Le Mexique envoie de l'aide alimentaire à Cuba alors que le blocus pétrolier américain aggrave la crise de l'île

Deux navires de la marine mexicaine se dirigent vers La Havane avec plus de 800 tonnes de fournitures alors que les pénuries de carburant, les coupures de courant et la rareté de la nourriture s'aggravent

Large white hospital ship with red crosses visible at sea under a cloudy sky.

Le Mexique a dépêché deux navires de guerre transportant des centaines de tonnes d'aide alimentaire à Cuba, intervenant alors que l'île est aux prises avec des pénuries croissantes déclenchées par la rareté du carburant et le renforcement des sanctions américaines.

Selon le ministère des Affaires étrangères du Mexique, les navires sont chargés de denrées alimentaires essentielles, notamment du lait, du lait en poudre, du riz et de la viande, totalisant 814 tonnes.
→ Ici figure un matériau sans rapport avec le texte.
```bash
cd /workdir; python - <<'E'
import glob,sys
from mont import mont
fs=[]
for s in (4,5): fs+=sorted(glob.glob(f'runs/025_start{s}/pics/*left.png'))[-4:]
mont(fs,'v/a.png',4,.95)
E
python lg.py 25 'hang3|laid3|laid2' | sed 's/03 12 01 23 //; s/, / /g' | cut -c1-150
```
Les navires, exploités par la marine mexicaine, devraient atteindre Cuba dans les quatre jours.

Cette livraison intervient alors que Cuba fait face à l'une de ses crises économiques et énergétiques les plus graves de ces dernières années. Les pénuries chroniques de carburant ont entraîné de fréquentes coupures de courant, perturbé la distribution alimentaire et exercé une pression croissante sur les hôpitaux et les services publics. Le tourisme, l'une des principales sources de devises étrangères du pays, a également fortement diminué.

Les autorités mexicaines ont présenté cette aide comme un acte de solidarité régionale, soulignant que le Mexique entretient des relations de coopération à travers l'Amérique latine et les Caraïbes, Cuba occupant une place spéciale dans sa politique étrangère. Le gouvernement a également noté qu'il avait récemment fourni une assistance aux États-Unis, notamment à la Californie après les incendies de forêt et au Texas après de graves inondations, soulignant que son soutien humanitaire n'est pas limité par des alliances politiques.

La situation actuelle de Cuba est étroitement liée à une nouvelle répression américaine contre les exportations de pétrole vénézuélien. En décembre, le président Donald Trump a ordonné un blocus total des pétroliers sanctionnés transportant du brut vénézuélien, une mesure qui a directement touché La Havane, qui dépendait depuis longtemps du carburant subventionné de Caracas.

La situation s'est encore détériorée après la détention du dirigeant vénézuélien Nicolás Maduro, un événement qui a effectivement privé Cuba de l'un de ses partenaires politiques et économiques les plus importants. Par la suite, Washington a également averti de l'imposition potentielle de tarifs douaniers et de pénalités contre les pays qui fournissent encore du pétrole à l'île.

Le Mexique, qui était récemment devenu le plus grand fournisseur de pétrole restant de Cuba, a suspendu ses exportations de carburant sous la pression croissante. Cette décision a aggravé la crise énergétique, laissant le gouvernement cubain chercher désespérément des alternatives tout en rationnant l'électricité et les biens de première nécessité.

Bien que l'envoi d'aide mexicaine offre un soulagement à court terme, il ne résout guère les défis structurels auxquels l'île est confrontée. Pour de nombreux Cubains, la vie quotidienne continue d'être marquée par de longues coupures de courant, des pénuries de nourriture et de médicaments, et des perspectives économiques incertaines.

Alors que les tensions géopolitiques se resserrent à nouveau autour de Cuba, la démarche du Mexique met en lumière le fossé de plus en plus marqué entre les gestes humanitaires et les dures réalités de la diplomatie axée sur les sanctions.